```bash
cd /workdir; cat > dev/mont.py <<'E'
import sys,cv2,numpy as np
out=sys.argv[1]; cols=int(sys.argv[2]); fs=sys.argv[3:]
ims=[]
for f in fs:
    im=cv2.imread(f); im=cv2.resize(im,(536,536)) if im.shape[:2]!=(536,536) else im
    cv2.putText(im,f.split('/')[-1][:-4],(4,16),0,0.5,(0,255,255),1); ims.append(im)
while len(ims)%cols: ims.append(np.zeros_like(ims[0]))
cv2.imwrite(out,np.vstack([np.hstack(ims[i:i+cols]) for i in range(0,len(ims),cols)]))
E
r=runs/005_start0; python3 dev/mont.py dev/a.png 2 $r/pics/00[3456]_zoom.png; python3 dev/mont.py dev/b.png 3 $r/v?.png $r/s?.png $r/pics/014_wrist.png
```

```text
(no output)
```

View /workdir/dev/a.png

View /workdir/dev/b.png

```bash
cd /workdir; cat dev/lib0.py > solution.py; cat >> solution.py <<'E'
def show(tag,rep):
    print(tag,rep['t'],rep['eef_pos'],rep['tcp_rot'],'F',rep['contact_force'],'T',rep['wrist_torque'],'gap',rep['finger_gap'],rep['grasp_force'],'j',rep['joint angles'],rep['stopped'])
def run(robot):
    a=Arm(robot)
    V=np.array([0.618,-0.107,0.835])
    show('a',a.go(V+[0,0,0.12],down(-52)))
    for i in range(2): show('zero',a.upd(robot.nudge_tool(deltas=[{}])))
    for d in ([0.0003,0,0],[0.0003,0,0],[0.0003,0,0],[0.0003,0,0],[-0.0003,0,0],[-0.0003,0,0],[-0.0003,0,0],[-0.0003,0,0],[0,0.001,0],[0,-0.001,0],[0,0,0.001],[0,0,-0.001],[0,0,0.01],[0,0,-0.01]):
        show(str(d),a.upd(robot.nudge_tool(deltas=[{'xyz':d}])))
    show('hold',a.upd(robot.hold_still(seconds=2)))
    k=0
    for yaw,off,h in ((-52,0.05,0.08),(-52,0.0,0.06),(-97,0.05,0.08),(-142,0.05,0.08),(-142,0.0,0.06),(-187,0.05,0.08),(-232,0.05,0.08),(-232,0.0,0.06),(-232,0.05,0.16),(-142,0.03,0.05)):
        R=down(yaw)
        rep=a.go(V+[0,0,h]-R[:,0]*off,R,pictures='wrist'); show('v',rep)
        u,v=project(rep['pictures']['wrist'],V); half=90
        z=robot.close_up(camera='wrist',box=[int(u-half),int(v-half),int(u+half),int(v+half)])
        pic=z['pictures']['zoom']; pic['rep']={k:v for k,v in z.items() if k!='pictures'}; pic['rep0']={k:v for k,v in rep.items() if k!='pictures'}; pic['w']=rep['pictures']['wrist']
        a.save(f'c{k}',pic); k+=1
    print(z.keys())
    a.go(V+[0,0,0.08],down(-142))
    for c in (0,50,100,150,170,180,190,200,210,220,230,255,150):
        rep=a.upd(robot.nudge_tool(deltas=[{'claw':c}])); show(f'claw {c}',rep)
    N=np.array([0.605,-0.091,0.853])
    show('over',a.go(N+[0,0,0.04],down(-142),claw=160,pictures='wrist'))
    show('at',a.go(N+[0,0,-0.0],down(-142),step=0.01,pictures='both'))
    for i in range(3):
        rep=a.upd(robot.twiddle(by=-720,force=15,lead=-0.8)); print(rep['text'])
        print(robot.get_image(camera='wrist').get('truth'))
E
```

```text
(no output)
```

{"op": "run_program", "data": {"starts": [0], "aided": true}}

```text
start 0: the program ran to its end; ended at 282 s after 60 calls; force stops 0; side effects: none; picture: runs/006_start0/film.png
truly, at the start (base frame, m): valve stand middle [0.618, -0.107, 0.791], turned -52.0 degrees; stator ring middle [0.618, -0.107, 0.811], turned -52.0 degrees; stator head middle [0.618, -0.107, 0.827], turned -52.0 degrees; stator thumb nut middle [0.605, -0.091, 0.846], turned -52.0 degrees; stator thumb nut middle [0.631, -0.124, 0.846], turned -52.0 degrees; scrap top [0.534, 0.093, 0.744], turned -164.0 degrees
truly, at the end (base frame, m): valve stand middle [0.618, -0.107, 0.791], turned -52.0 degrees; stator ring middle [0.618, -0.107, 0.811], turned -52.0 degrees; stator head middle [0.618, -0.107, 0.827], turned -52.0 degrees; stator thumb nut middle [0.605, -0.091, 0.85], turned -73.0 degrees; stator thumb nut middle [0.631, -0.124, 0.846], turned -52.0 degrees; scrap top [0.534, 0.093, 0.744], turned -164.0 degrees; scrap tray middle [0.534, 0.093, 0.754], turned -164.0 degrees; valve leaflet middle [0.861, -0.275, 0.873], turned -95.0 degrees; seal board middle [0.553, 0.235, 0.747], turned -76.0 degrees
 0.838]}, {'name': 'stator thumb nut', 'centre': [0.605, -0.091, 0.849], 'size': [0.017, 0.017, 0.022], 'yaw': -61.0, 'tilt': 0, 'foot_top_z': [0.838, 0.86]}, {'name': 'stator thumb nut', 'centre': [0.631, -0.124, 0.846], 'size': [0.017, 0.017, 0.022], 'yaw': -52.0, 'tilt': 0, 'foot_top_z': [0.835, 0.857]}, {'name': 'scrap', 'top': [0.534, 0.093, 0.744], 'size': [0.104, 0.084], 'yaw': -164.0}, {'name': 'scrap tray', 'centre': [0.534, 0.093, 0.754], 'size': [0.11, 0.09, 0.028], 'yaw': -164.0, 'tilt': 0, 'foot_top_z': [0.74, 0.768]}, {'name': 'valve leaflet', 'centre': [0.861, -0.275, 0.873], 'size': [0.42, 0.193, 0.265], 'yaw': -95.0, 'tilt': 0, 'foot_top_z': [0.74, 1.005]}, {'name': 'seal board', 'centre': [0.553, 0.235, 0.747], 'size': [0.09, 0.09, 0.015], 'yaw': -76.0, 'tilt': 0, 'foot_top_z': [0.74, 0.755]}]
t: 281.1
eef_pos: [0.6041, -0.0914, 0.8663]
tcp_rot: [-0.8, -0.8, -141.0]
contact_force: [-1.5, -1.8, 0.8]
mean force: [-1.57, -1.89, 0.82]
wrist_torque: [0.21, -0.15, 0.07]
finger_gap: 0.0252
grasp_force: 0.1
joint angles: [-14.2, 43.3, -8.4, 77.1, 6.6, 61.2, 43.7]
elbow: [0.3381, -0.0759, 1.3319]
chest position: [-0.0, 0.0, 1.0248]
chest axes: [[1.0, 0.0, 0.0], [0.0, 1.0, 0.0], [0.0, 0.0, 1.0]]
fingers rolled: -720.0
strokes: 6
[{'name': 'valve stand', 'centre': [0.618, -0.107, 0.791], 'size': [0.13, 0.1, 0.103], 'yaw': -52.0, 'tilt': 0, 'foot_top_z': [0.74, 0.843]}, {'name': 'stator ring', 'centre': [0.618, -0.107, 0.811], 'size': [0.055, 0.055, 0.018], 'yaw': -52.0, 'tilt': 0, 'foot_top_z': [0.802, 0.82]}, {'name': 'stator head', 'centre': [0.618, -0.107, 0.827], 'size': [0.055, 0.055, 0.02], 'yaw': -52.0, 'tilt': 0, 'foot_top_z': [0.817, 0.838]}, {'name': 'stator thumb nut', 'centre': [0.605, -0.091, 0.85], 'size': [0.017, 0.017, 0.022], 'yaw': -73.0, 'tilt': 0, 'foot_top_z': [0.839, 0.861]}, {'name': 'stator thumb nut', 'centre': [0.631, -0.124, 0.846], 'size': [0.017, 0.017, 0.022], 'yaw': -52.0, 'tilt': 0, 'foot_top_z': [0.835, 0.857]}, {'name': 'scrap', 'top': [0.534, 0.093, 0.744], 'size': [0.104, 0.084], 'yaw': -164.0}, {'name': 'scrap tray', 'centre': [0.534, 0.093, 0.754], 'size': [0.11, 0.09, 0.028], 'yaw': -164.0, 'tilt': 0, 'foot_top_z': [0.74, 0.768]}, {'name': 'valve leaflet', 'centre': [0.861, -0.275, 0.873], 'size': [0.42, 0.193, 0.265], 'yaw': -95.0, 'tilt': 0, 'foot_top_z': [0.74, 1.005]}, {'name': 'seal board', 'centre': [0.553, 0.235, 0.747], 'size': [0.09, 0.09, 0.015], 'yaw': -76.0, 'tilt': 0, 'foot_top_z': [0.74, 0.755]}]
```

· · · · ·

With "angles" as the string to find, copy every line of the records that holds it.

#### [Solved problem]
    print(tag,rep['t'],rep['eef_pos'],rep['tcp_rot'],'F',rep['contact_force'],'T',rep['wrist_torque'],'gap',rep['finger_gap'],rep['grasp_force'],'j',rep['joint angles'],rep['stopped'])
joint angles: [-14.2, 43.3, -8.4, 77.1, 6.6, 61.2, 43.7]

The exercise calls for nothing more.